In July, I'm moving back to the west coast, my forever and always home. It's not quite the nest of artistic support one might think, though. I didn't go to school there. Most of the writers I'm acquainted with are tucked in around Pittsburgh, Pennsylvania.

But it has one, named Miranda, who happens to be one of my best friends. (You can read her blog here)

And it has a couple of artists, who dabble in comics.

And someone who plays classical recorder.

And a dancer/make-up artist who knows mysteries about taking a good selfie I'll never understand.

Our only problem is we're unorganized. Oh, sure, we've gotten together a few times before to sketch and talk about Disney movies. But I think we could do more for each other. I want us to. So with Miranda's help, I'm launching my own "all arts invited" artistic support group, the Famenous Arters.

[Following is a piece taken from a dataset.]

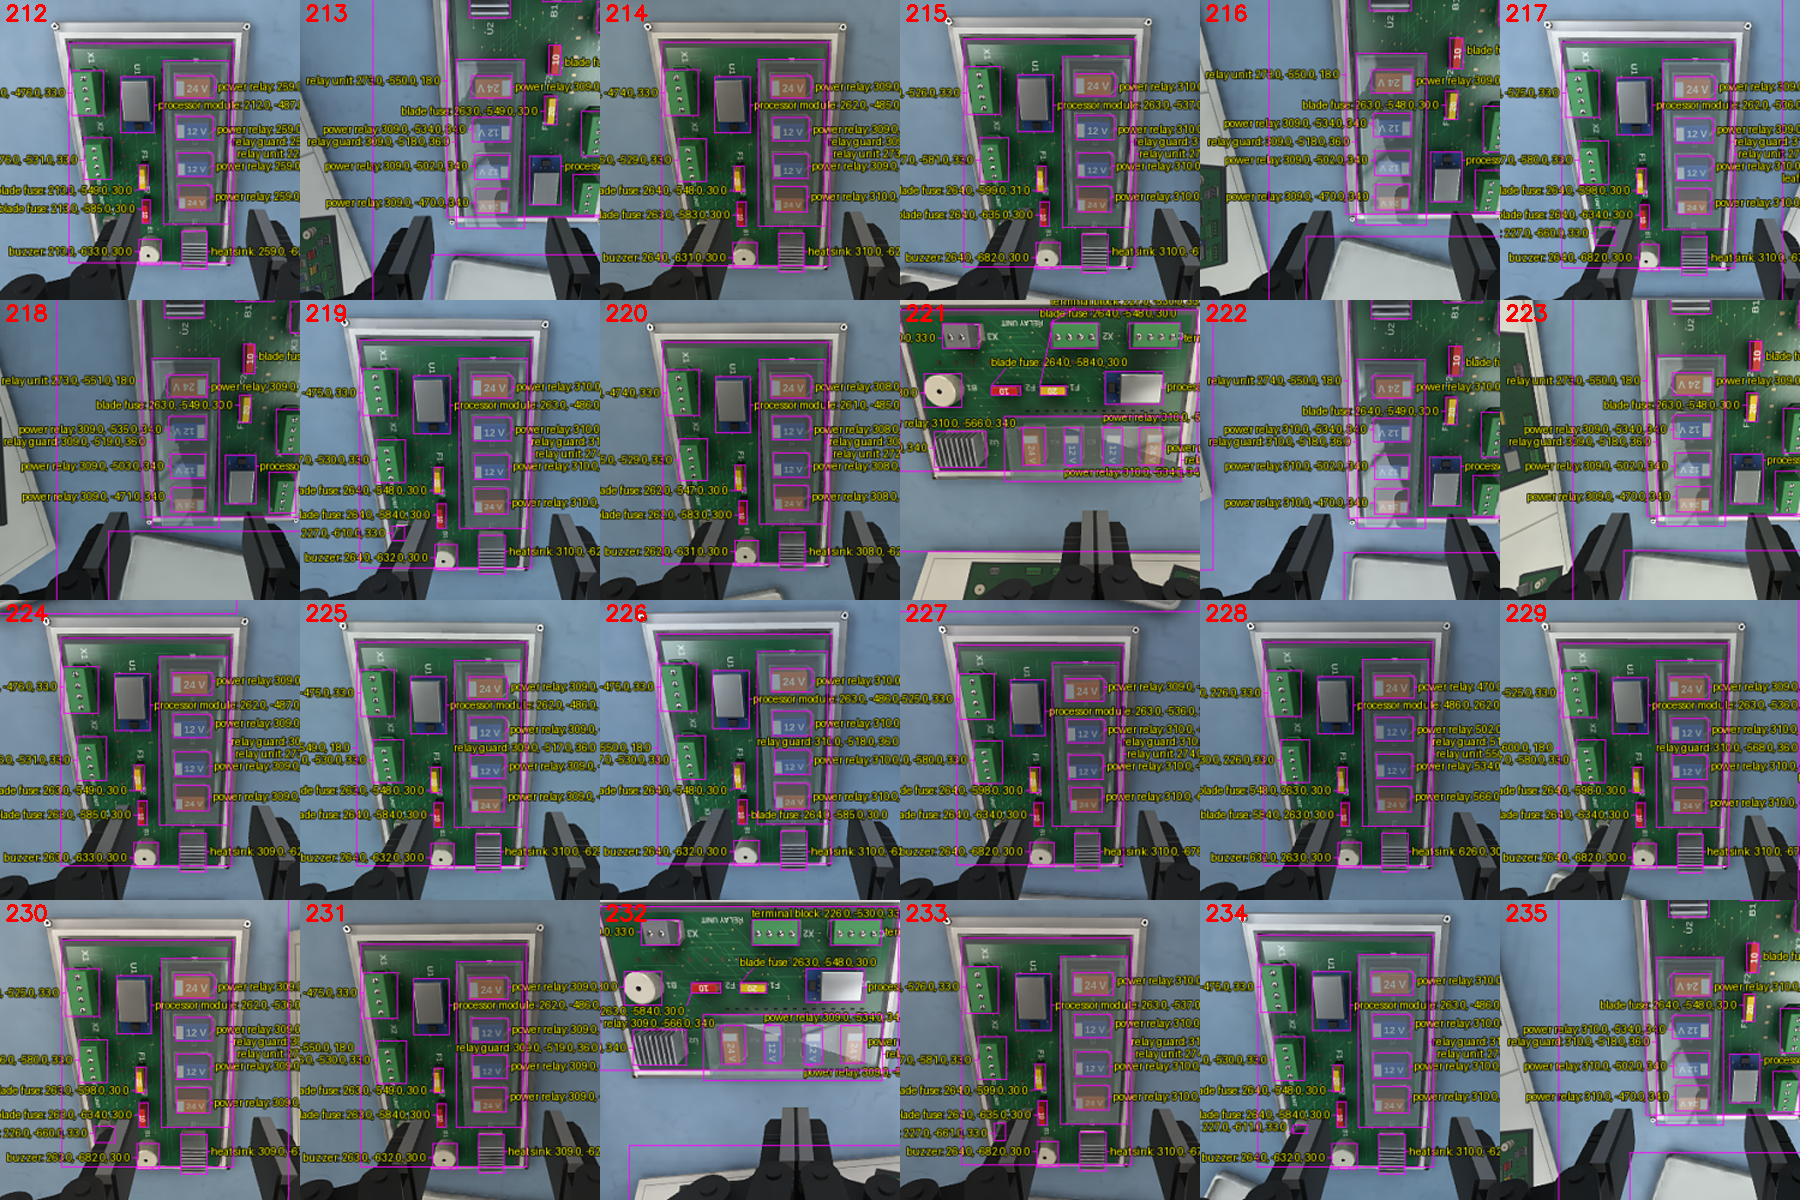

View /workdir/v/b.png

Clearly painting with friends always
helps me create my greatest work.
Why Famenous Arters? Because even though none of us drink, someone managed to babble out that phrase during one of our drawing binges. (I think it was me. I said I liked to talk. Sometimes I don't know my limits.) And it speaks to our goals: To make art. To be famenous.

Famenous Arters launch day will be in July. Our goal is to hold an art related activity at least twice a month. At it, we'll report on what we've done and share new work if we're so inclined. Then we'll hang out and be awesome and have snacks and play games and make art and oh my gosh, guys, it's too much!!!!

At the end of summer, we'll see where we're at. We might even hold an exhibition.

I'm pretty excited about this. I want to force myself to grow as an artist, but I don't want to do it alone. And I want to see all the wonderful, talented people I know have somewhere they can go for support and motivation to stretch their craft, whatever it may be, a little further.